每辆车都一样。方向盘里的声音,都指向同一个事实。
有人在故意制造事故,一次又一次,每次都有“宋总”的指令。第一次,第二次,第三次,第四次,第五次,第六次,第七次。
整整七次,出事地点都在同一个路段——断交路口前那几百米。
有人故意在那里挖坑,故意在那条路上洒油,故意制造刹车失灵。一步一步,像下棋一样,逼着政府废弃那条路。

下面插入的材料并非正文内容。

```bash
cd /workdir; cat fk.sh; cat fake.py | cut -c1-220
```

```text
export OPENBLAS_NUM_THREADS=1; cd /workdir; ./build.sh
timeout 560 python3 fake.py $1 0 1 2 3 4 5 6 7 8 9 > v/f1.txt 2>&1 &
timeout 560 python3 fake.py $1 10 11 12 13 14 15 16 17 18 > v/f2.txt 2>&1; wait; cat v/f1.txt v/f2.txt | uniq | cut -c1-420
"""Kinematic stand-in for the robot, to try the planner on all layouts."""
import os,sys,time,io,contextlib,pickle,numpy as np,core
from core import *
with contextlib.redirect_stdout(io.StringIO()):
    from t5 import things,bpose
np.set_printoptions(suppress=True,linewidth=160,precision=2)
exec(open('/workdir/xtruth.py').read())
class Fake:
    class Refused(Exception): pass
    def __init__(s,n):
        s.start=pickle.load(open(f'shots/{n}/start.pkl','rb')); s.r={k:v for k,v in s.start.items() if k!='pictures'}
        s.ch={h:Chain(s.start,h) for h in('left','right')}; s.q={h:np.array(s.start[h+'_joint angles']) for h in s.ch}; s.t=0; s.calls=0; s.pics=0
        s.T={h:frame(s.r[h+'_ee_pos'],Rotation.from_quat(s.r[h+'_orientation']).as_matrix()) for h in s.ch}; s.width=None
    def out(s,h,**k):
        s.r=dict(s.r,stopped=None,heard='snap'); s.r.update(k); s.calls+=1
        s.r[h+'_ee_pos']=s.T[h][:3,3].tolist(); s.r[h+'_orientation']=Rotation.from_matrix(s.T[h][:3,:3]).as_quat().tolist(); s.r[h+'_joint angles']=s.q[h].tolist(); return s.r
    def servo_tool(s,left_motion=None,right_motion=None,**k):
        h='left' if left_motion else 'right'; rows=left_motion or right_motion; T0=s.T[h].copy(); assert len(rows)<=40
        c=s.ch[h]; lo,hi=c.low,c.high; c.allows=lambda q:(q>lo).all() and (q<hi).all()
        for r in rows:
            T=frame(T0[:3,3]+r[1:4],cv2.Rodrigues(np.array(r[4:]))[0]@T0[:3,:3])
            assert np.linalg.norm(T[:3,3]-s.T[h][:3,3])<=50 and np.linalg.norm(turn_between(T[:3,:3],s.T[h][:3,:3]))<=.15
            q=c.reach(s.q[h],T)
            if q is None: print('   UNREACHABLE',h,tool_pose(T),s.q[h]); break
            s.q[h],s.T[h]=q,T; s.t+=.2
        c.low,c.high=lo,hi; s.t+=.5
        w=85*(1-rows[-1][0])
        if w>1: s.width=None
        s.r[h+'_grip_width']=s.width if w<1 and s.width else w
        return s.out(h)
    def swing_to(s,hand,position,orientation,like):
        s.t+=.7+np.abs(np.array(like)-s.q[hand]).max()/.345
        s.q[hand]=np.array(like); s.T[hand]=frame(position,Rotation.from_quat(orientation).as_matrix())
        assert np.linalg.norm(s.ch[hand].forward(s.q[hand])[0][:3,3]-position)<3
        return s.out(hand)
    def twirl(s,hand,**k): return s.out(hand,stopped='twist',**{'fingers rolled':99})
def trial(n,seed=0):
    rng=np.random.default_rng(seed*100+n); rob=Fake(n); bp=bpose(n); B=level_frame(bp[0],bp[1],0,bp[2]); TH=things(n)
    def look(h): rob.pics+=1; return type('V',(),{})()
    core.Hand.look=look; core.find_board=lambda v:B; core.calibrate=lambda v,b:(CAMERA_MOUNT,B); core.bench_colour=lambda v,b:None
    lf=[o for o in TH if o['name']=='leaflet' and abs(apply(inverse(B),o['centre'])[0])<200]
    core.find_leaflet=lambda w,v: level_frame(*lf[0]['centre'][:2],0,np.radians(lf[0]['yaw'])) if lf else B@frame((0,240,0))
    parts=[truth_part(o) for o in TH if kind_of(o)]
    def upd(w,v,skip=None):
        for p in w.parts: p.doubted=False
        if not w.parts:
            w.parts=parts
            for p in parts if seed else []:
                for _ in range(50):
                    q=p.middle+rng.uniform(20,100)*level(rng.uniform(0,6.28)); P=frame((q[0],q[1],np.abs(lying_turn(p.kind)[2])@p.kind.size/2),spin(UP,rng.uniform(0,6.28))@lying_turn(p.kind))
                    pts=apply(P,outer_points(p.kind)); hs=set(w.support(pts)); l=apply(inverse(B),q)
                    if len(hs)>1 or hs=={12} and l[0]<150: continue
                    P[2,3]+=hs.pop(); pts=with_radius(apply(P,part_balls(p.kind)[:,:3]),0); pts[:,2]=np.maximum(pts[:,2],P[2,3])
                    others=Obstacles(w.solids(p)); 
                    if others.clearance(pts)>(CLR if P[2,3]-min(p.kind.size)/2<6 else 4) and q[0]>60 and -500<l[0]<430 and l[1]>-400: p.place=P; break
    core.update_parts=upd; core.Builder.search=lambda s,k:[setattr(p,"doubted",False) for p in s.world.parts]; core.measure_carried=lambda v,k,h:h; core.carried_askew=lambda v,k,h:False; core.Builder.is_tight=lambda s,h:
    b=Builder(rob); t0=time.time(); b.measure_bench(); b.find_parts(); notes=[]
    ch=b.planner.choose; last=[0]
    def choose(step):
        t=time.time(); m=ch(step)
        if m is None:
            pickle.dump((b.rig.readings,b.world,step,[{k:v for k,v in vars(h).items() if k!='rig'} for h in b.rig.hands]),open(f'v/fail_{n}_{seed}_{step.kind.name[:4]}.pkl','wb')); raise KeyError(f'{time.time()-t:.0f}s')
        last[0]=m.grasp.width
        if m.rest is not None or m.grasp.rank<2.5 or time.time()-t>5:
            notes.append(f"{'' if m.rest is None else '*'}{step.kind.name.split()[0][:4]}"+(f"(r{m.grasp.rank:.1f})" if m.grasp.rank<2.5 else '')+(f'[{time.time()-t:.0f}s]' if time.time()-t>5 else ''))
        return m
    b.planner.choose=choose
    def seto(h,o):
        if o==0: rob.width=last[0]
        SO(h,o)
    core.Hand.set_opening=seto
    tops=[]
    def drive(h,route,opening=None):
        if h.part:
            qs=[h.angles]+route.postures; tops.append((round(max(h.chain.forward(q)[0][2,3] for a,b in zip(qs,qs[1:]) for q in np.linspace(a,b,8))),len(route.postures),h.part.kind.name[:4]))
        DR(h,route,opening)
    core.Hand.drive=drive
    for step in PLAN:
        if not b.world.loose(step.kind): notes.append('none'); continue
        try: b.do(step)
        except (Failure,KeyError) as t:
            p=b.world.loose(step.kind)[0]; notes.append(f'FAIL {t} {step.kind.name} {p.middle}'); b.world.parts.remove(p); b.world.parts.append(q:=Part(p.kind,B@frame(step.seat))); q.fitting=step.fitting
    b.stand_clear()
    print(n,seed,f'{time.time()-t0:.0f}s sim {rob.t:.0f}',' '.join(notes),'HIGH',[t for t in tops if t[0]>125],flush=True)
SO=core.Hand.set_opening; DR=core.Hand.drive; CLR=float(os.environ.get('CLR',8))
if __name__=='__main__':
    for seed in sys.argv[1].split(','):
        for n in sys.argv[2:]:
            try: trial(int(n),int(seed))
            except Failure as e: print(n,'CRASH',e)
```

闻砚坐在最后一辆车的驾驶座上,手还在方向盘上,但已经没什么新东西了。他听着录音,在本子上写下最后一笔,然后合上本子。
他坐在那辆车里,下了很久的雨。车顶的铁皮被雨打得咚咚响,像是有人在敲。闻砚没动。他就这么坐着,听雨声。
脑子里一直在转一件事。七次事故。七次都是宋经纶在背后操控。
为了什么?为了那条路废弃,为了他低价收购的两侧土地升值。
闻砚想起那天在宋经纶家看到的简历——“一九九九年成立经纶地产,首个开发项目位于城北断交路段两侧。”
一九九九年,宋经纶成立公司,买下那条路两侧的地。
一九九九年,有人在断交路口制造了七起事故。
一九九九年,他妈闻雅琴在断交路口出了车祸,死了。
闻砚把笔放下,深吸一口气。他不想猜。但他不需要猜。
他知道答案。
闻砚回到家,把录音、档案复印件、地图标注全部摊在客厅的地板上。
他趴在地上,用红笔在地图上把断交路口标出来,然后在旁边标出七起事故的位置。七个小点,连起来,绕着路口转了一圈。然后又用蓝笔把宋经纶当年买的那块地圈出来,从地图上看,那些事故全都发生在地块周边的路上。
闻砚站起来,看着地上的图。
七辆车,七次事故,七次制造假的意外。步步为营,终于把那段路变成了一条事故黑点。
交通局的人不是不知道,但有人封了他们的口。陆鹤亭能摆平法院,也能摆平交通局。一个法官,一个地产商,一张关系网,把一条路堵死了。
也把他妈堵死了。
闻砚蹲下来,把地上散落的材料按顺序装订成册。第一页是地图,然后是交通局的档案复印件,然后是七辆车的录音文字稿,最后是结论——宋经纶通过贿赂交通局官员、制造连环事故、逼迫政府改道,以极低价格收购土地,从中获利超过二十倍。
他把整本材料装好,拿了一个大号快递袋,塞进去,封好。寄件人写“匿名市民”,收件人写“省纪委信访室”。他拿起快递袋,走到楼下,投进了路边的邮筒。
快递袋掉进邮筒底部的声音很轻,咚的一声,就没了。
闻砚站在邮筒前,沉默了很久。路灯把他的影子拉得很长,投在地上,像一根柱子。
“快了。”他说。不知道是对谁说的。
深夜,闻砚躺在家里的床上。
灯关了,窗帘拉着,屋子里很暗。他没睡着,睁着眼睛看着天花板,脑子里还在整理那些证据。客厅有声音。
闻砚立刻坐起来。是脚步声,很轻,但不是一个人。至少两个。
他没开灯,掀开被子,赤脚踩在地上。床底下有一个铁盒子,他早就准备好的。里面是一张U盘——原件已经寄出去了,这是备份。
闻砚把U盘从铁盒里拿出来,攥在手心里。客厅的门被轻轻推开了,走廊的月光照进来,三个影子拉得老长。
闻砚已经翻出了窗户。
他踩着空调外机,一只手抓着窗沿,一步一步往下挪。五楼,四楼,三楼。脚下一滑,差点摔下去。他抓住排水管,稳住身体,继续往下。
三楼的时候,一个杀手从窗户探出头,往下看。闻砚贴在墙边,一动不动。那人没看到他,缩了回去。
闻砚继续往下。
二楼,他松开排水管,直接跳了下去。落地的时候膝盖一软,他摔在草坪上,赶紧爬起来。
他借着夜色,一路小跑到停车场。他的车停在最角落。跑过去,拉开车门,坐进去。
刚要发动车子,他看见地上有个东西。一把车钥匙,落在地上,是银色的。闻砚捡起来。这不是他的钥匙,是一个杀手掉在地上的。
他把钥匙捏在手里,指尖触碰到金属。
耳边传来一个声音。不是完整的话,只是一句,很急,很短。
“宋总要那根U盘,人可以不活。”
闻砚把钥匙装进口袋,发动车子,踩下油门。车子冲出了停车场,后面似乎有喊声。他没回头看。
他看了一眼后视镜,远处有两个身影追出来,跑了十几步,停下了。
闻砚把油门踩到底。车子冲上主路,很快消失在夜色里。
他不知道去哪儿。但不管是哪儿,不能停。